Running a great meeting

February 2, 2007
Lynn Helmer, MD, MBA, FACP
Lynn Helmer, MD, MBA, FACP

Dr. Helmer has been an internist in private practice and is currently president of DRD Consulting, an executive training firm specializing in the healthcare field, in Haddon Heights, NJ. She was formerly vice president of medical affairs/chief medical off

Personal Best

"Not another meeting!"

Some meeting announcements spark as much enthusiasm as a flat tire. But you can break that mold by putting together a productive, interesting session that will boost your reputation as a leader, motivate attendees, and guarantee that you'll come out with results that make a difference.

Effective meetings don't happen by accident. You'll need to prepare, and use or develop your leadership and people-management skills-the latter often presents the biggest challenge.

Preparing for the meeting

There are certain basic steps you should go through before any sort of meeting. For small, informal meetings, some of the steps can be, in effect, mental notes, but you'll need to go through them all the same if you want a truly productive session.

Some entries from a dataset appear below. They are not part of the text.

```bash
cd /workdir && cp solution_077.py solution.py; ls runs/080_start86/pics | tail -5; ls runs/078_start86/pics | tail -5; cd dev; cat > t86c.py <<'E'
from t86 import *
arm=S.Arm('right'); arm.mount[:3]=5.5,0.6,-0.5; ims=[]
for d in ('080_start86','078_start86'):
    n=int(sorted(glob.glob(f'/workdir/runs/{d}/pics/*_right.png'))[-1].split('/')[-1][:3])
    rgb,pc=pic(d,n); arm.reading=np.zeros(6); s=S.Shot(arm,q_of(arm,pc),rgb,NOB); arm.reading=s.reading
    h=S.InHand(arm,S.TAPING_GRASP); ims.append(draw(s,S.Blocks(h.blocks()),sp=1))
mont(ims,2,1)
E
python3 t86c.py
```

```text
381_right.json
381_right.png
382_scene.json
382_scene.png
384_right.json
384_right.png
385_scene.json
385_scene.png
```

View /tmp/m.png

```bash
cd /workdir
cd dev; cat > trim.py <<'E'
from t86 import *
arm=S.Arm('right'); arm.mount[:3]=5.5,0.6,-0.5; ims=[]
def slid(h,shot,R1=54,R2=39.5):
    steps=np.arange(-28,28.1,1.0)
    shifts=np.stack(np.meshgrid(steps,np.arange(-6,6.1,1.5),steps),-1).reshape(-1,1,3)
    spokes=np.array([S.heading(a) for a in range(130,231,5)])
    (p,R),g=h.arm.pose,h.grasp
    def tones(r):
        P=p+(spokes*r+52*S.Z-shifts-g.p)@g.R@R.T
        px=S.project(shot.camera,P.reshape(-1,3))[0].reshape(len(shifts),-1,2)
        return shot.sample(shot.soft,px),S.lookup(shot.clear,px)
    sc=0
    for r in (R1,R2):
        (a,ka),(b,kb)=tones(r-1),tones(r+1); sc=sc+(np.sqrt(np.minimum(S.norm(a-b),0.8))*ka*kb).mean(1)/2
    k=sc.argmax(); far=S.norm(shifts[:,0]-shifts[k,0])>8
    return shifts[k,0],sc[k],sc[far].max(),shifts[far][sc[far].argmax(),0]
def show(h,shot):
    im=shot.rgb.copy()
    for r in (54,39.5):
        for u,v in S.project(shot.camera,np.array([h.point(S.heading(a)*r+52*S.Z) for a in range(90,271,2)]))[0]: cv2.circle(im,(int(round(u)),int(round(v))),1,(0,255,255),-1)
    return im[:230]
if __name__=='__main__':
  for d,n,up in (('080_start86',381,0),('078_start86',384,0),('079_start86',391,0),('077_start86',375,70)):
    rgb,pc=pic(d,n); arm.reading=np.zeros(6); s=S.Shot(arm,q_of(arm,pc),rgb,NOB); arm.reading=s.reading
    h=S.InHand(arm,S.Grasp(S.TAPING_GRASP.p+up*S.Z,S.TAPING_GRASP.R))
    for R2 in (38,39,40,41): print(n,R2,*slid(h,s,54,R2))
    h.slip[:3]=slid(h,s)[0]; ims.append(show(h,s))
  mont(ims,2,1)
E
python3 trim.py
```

Define the meeting's goal. Is a meeting the best forum for accomplishing what you want? Often, you're better off dealing with topics-particularly with large groups-via e-mail. You don't need a meeting when the purpose is simply to report information and no discussion is anticipated or required. You'll earn respect if you develop a reputation for holding meetings only when they're absolutely necessary.

Call a meeting only if you need input from others; you anticipate that some people will want to give information or opinions that could change the plan; your corporation or hospital mandates it; or, face-to-face communication is needed to make your project successful.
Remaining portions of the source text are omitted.